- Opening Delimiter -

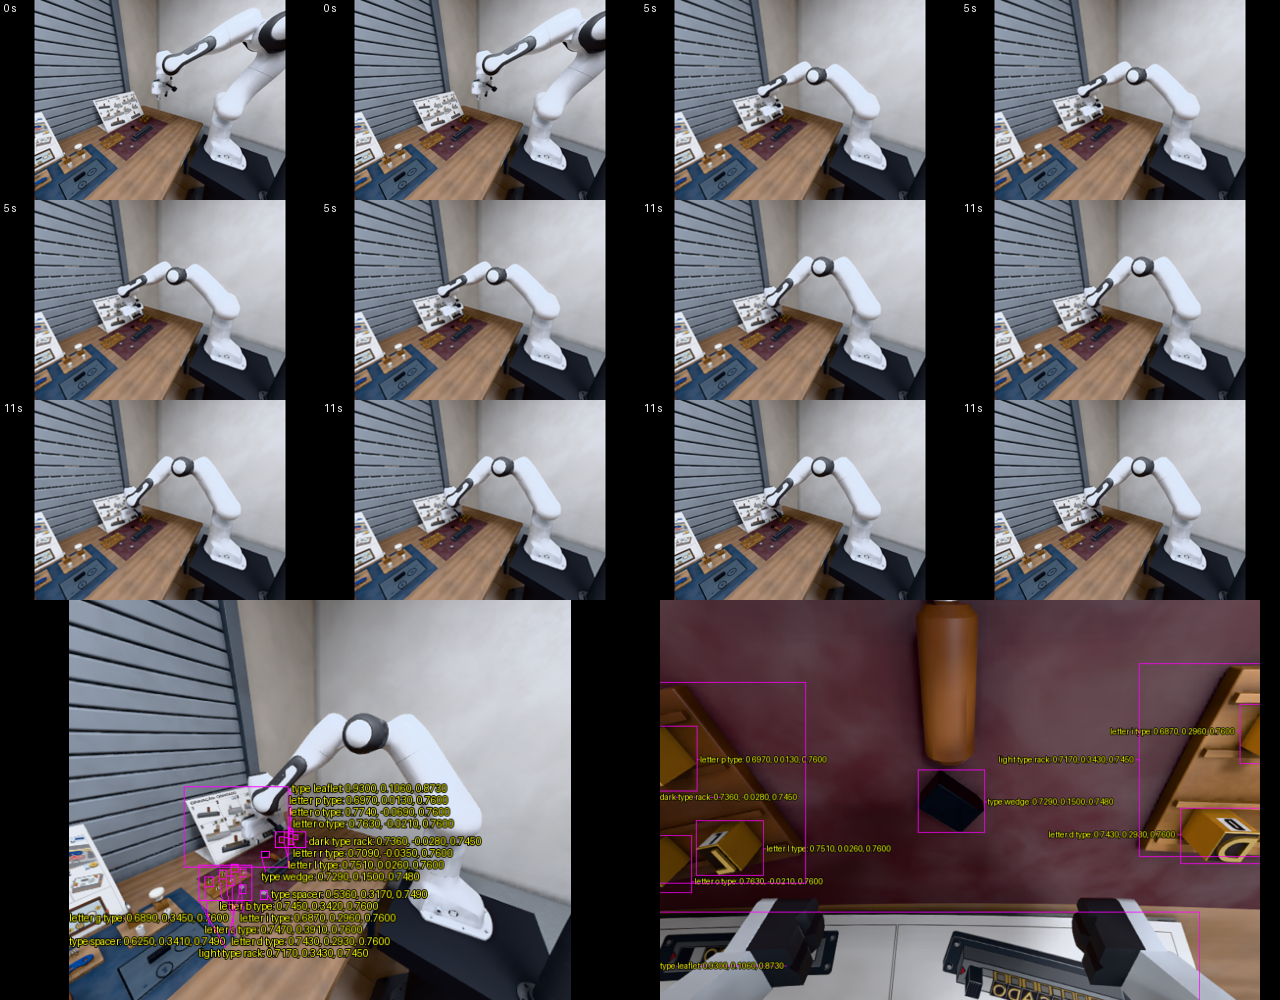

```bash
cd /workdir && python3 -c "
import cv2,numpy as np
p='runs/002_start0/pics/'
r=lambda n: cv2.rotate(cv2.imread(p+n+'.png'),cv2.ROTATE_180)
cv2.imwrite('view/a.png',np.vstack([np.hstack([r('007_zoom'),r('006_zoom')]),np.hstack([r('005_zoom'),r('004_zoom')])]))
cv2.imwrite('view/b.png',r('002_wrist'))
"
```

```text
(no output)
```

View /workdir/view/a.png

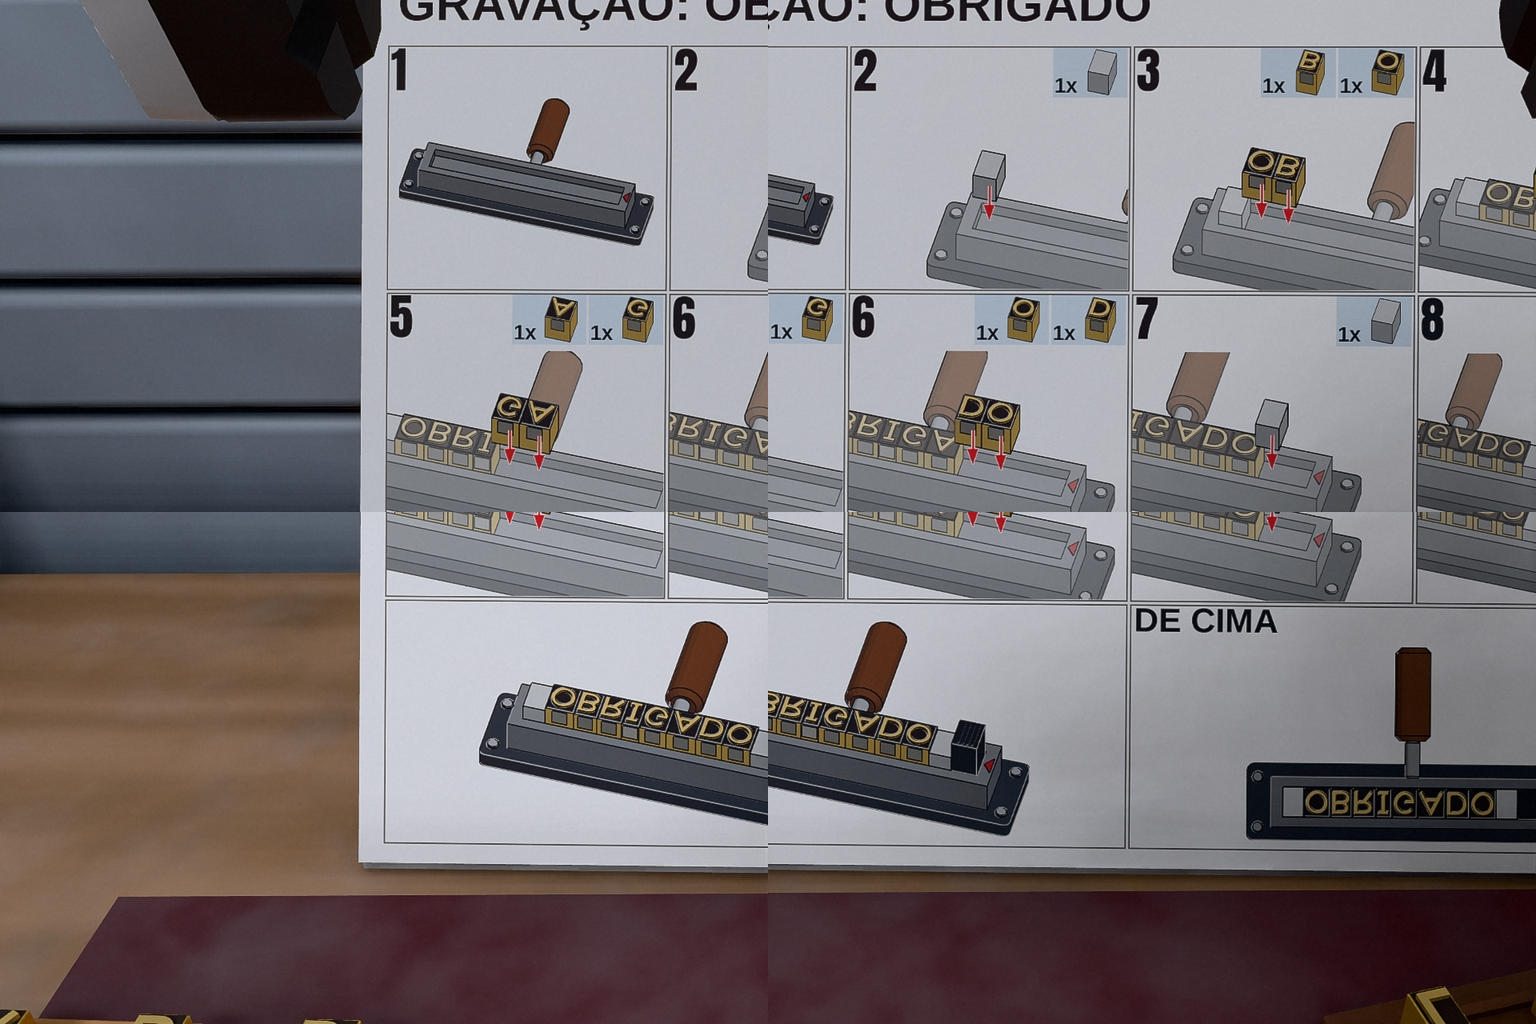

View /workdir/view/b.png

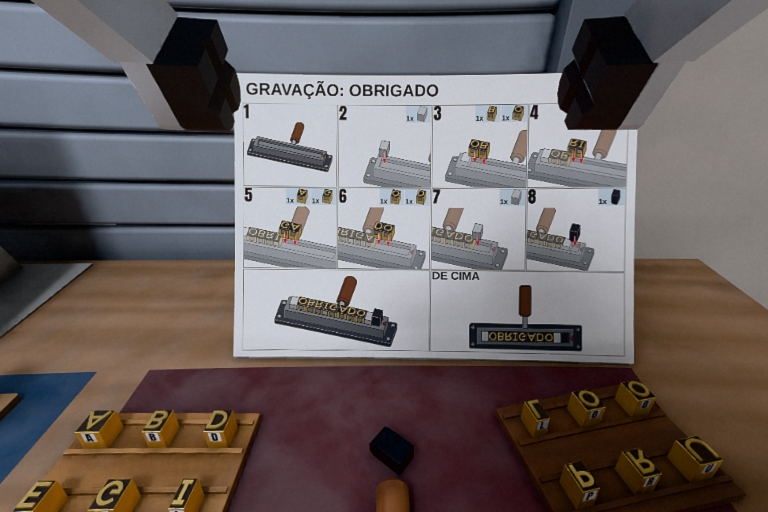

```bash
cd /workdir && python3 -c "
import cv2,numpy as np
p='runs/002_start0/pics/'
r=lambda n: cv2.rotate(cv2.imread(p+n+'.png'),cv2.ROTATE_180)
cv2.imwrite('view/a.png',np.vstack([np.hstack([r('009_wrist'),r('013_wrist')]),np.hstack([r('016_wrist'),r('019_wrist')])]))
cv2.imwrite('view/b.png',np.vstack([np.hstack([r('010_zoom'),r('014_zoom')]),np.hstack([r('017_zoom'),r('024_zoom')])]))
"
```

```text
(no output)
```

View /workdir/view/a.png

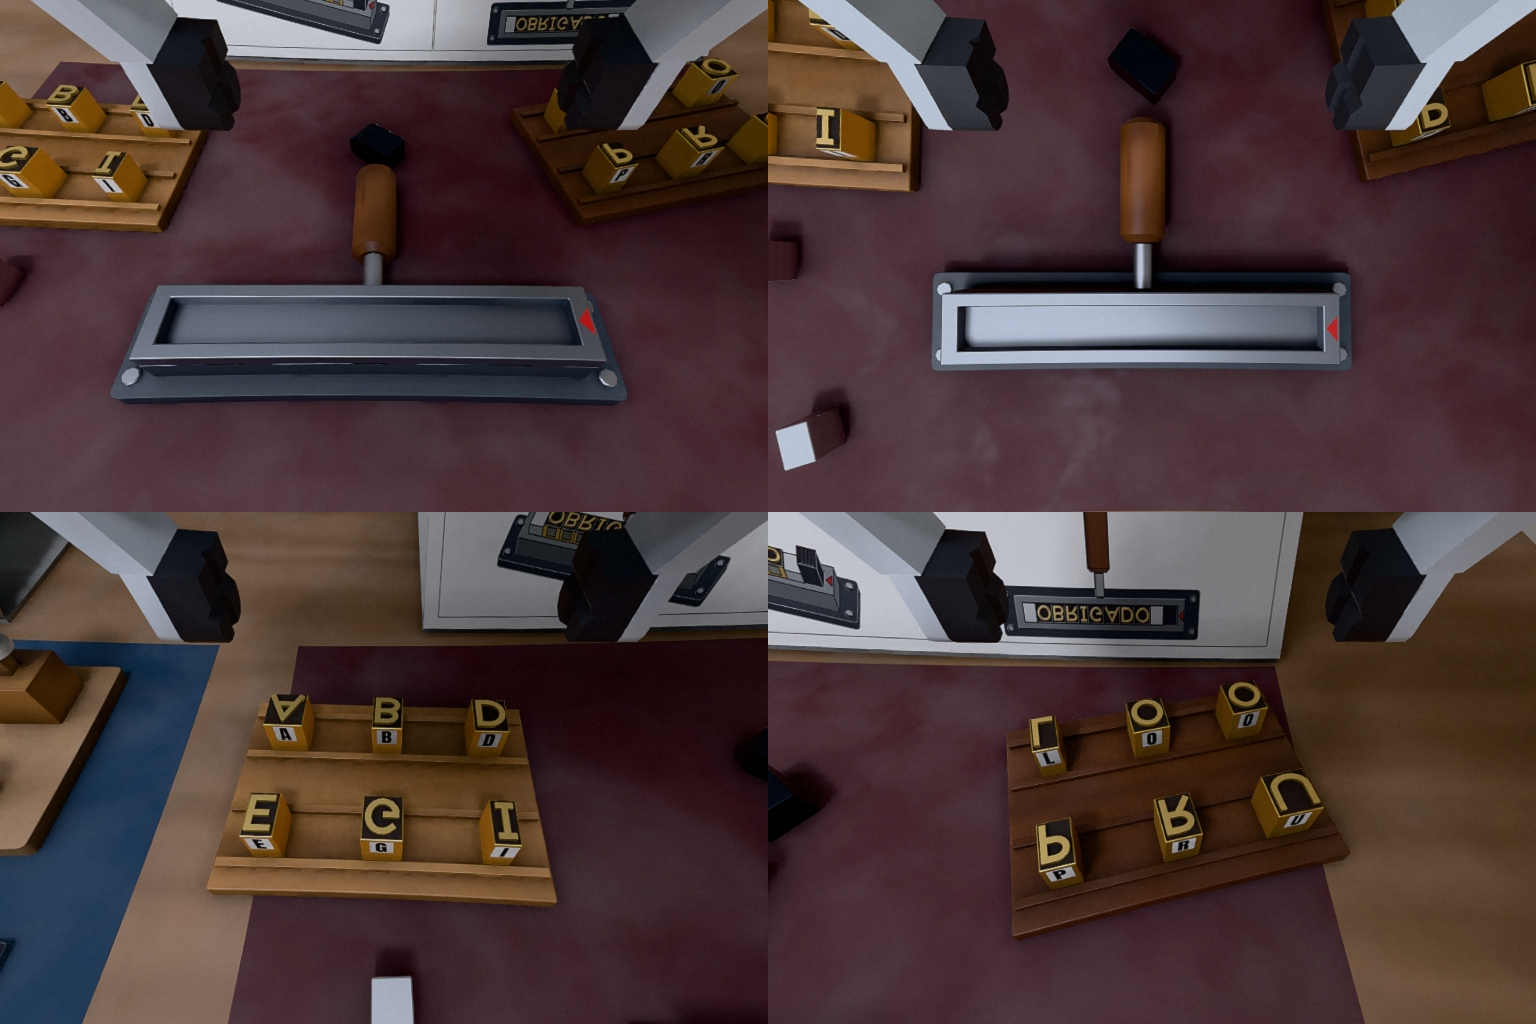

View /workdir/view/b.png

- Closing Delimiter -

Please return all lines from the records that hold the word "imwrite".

cv2.imwrite('view/a.png',np.vstack([np.hstack([r('007_zoom'),r('006_zoom')]),np.hstack([r('005_zoom'),r('004_zoom')])]))
cv2.imwrite('view/b.png',r('002_wrist'))
cv2.imwrite('view/a.png',np.vstack([np.hstack([r('009_wrist'),r('013_wrist')]),np.hstack([r('016_wrist'),r('019_wrist')])]))
cv2.imwrite('view/b.png',np.vstack([np.hstack([r('010_zoom'),r('014_zoom')]),np.hstack([r('017_zoom'),r('024_zoom')])]))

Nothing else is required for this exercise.